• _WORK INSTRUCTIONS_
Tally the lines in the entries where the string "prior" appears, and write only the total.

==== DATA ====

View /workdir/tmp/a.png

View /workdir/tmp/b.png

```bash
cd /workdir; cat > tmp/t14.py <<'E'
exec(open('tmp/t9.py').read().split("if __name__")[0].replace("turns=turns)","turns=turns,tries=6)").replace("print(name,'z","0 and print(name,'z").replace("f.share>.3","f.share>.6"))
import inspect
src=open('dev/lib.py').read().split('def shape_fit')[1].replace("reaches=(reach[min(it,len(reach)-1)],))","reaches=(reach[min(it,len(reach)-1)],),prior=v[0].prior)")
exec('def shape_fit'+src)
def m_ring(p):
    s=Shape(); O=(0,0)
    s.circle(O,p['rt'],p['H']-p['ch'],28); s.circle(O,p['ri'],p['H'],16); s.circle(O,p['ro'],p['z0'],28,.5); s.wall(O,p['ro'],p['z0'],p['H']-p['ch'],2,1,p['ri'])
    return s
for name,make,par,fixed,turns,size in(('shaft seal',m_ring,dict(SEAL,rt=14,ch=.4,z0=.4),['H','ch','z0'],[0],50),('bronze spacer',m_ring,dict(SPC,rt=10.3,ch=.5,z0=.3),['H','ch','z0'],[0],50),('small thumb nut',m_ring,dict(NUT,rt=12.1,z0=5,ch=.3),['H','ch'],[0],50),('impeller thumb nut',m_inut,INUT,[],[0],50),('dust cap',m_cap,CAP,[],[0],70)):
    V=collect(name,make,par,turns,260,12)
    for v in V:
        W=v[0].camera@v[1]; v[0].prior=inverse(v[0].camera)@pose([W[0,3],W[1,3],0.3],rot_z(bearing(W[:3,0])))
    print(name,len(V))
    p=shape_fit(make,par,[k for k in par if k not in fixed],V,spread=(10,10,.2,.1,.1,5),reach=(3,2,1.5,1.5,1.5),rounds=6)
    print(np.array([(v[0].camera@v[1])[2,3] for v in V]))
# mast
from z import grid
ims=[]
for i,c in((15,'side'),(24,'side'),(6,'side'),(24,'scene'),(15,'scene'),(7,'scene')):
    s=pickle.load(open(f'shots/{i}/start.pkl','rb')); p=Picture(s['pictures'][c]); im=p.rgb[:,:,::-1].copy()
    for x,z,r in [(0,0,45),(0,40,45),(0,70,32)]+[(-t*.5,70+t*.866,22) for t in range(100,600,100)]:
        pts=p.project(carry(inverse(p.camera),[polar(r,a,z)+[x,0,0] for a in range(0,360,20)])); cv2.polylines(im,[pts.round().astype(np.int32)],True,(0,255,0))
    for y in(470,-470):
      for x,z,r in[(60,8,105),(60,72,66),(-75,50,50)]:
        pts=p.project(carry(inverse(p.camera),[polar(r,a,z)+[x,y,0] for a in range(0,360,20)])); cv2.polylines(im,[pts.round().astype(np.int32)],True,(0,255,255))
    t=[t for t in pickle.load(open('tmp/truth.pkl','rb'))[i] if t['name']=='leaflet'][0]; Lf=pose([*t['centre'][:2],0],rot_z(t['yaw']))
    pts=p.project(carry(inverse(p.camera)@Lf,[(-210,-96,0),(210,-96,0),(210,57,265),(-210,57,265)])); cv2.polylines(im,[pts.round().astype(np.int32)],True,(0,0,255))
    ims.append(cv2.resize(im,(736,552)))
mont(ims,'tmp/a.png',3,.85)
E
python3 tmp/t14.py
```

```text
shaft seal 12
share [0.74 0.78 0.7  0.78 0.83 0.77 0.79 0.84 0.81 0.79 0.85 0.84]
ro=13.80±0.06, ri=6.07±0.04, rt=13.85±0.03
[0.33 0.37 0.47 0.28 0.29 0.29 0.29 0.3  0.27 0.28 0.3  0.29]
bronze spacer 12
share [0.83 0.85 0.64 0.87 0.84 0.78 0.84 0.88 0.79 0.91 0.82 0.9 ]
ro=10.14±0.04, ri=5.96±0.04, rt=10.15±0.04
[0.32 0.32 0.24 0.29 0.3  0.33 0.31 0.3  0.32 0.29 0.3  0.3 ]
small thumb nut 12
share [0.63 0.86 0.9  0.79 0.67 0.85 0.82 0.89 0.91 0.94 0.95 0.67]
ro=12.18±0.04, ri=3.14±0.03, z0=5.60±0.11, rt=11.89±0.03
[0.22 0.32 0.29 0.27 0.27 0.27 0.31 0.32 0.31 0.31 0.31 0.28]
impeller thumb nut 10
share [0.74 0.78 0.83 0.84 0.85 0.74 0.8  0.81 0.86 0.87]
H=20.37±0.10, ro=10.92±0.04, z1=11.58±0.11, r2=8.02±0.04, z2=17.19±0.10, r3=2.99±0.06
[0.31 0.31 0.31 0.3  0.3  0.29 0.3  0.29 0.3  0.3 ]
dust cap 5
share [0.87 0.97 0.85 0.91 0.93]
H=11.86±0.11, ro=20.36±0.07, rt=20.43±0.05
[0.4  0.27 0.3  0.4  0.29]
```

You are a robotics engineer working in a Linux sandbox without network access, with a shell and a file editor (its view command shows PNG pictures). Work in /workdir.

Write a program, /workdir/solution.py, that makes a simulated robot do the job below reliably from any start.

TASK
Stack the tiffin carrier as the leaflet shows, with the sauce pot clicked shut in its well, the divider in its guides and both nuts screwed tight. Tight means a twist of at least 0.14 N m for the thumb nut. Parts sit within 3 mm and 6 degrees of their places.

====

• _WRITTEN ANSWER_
2